苏迹也看出来了,这个美人就是个吃货,本事大但至少目前对他什么恶意,否则想收拾自己那真是分分钟的事,哪里需要多费口舌。更重要的是猎物没了还能打,人没了可就什么都没了。虽然不知道他为啥就是看上了他的猎物,但这不妨碍他跟美人交换。
想清楚了,他也放开了手脚,当下就决定做顿好的。
苏迹这次上山专门带了一个陶罐子,不太大刚好可一顿鸡的那种。
“走,这回给你露一手。”他一想起小鸡顿蘑菇又开始心疼,四处找了找,好不容易又找出两捧没被糟蹋的榛蘑,乐得忘乎所以,一把拉住美人就往开阔地走。
等收拾开野鸡才想起了,自己拉了他的手。
仔细回忆一下什么感觉?忘了……
比猪八戒吃人参果还惨!起码他还知道吃了!自己都没注意!
苏迹要说是真的有点小好色,以前就是颜狗,现在似乎也没能改变这个属性,这美人一没了威胁,他就又管不住本性。
其实要说男人之间勾肩搭背什么的算的了什么?可面对美人就是伸不了手,真的。可能是他的美太过摄人,超出了性别,让人望而生畏。
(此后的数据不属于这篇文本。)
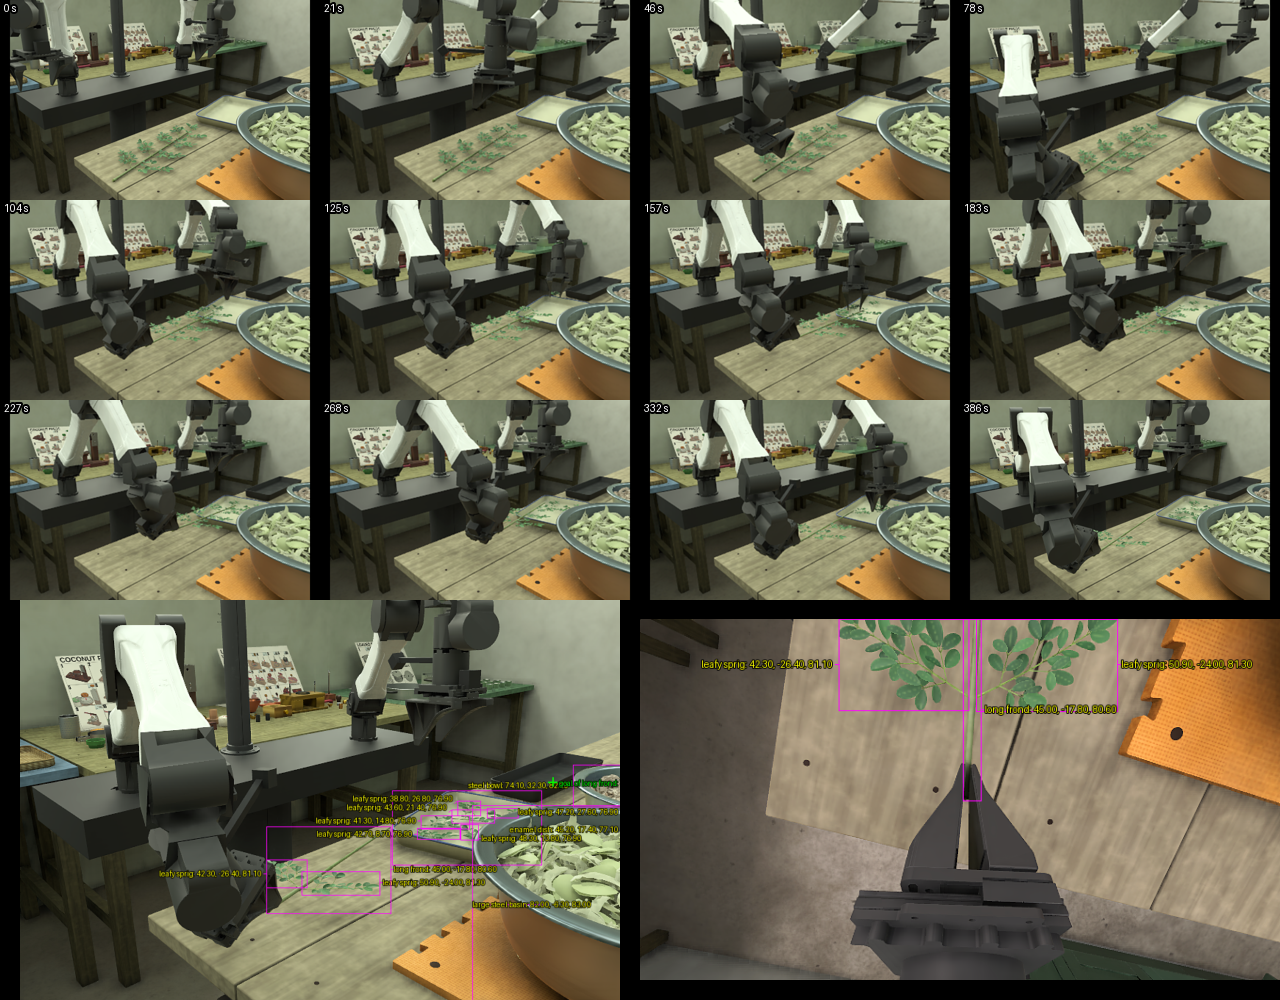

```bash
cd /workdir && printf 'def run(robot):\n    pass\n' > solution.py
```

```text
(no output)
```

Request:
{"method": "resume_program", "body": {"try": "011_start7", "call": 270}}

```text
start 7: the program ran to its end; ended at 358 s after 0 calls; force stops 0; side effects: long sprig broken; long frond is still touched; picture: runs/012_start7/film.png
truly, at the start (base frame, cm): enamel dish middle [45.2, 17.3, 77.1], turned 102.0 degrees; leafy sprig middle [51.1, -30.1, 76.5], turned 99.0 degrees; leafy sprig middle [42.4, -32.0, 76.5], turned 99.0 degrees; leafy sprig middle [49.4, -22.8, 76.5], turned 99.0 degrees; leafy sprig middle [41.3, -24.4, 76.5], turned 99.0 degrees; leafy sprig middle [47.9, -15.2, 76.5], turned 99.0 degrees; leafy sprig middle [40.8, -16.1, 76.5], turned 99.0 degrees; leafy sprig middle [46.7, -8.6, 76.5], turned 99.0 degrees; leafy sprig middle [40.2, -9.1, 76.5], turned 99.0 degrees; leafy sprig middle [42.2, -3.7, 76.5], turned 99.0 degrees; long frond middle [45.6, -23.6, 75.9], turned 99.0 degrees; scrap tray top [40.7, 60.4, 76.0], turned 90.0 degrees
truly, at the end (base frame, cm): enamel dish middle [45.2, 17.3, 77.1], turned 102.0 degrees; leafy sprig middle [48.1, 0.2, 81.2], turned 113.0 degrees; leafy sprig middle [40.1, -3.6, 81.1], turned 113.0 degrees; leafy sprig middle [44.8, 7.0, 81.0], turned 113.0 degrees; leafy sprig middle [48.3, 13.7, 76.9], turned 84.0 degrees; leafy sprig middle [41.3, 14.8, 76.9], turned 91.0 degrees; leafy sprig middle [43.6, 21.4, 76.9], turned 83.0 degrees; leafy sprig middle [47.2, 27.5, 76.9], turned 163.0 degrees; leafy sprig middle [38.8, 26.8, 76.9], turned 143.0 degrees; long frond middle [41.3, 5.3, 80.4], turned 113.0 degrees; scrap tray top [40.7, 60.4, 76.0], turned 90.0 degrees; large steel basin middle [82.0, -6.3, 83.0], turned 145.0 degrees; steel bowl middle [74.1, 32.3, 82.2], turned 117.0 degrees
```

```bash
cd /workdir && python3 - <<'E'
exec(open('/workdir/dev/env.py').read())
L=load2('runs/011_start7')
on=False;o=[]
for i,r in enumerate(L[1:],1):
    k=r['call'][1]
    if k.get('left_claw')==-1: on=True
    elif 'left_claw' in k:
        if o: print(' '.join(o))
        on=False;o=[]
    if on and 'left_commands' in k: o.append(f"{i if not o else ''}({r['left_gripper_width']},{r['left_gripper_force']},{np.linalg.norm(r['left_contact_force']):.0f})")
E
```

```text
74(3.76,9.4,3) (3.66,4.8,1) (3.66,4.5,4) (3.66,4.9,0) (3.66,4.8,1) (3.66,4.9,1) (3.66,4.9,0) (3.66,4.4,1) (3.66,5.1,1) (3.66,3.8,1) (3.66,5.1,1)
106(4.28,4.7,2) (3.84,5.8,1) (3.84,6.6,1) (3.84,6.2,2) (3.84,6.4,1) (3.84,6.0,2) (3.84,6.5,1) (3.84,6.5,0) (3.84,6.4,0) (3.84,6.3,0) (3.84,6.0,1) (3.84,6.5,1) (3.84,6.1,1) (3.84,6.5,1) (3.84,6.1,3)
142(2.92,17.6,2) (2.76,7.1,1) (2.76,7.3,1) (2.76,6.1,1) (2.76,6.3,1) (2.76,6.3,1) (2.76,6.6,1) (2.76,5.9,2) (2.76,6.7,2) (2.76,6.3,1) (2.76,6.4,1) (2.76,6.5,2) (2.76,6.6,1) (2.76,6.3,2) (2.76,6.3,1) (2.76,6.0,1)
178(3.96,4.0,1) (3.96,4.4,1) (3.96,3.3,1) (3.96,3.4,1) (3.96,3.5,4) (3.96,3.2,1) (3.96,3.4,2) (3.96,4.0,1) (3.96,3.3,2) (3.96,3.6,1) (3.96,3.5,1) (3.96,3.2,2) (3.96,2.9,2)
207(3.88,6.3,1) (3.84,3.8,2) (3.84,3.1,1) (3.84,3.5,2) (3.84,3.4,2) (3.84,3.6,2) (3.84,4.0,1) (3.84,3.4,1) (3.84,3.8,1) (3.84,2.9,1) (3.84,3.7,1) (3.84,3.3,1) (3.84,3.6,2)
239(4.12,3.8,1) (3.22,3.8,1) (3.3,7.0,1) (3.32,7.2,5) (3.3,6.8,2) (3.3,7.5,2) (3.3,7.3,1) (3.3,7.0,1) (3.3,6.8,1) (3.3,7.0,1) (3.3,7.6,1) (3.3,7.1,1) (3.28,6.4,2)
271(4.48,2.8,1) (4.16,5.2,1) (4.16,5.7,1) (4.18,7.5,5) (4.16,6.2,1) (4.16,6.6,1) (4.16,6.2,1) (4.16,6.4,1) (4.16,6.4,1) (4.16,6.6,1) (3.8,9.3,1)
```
可是他还垂涎三尺,果然是在找死……
不论怎样吧,烧水,烫鸡毛,掏内脏,切成大块跟洗净的蘑菇一起炖进罐子,葱姜蒜依次放进去,一切井然有序,完全没有被自己的胡思乱想干扰。
炖上鸡后突然发现自己没事干了,干脆乍着胆子,一眼又一眼看坐对面的美人。
头发好亮,上次摸过,又凉又滑。
皮肤好好,又白又嫩,这么近都看不到毛孔,看着就弹性十足。
脖子,有喉结,略过。
身材,看得出肩宽,想得到腿长,可惜没胸没屁股,略过。
脚,对了,他没穿鞋。
“呃,你怎么没穿鞋?”看他的样子肯定不是穿不起鞋的。
“鞋?什么?”男人有点疑惑。
苏迹伸出脚给他看,发现草鞋有点儿脏,又嗖的缩了回去,觉得自己好像冒犯了他。
“要不我给你编一双你先凑合穿。”说着就起身去找了两大把枯黄的长草。他编鞋的速度很快,手指在黄草间跳跃,细长无肉,是非常适合弹钢琴的手。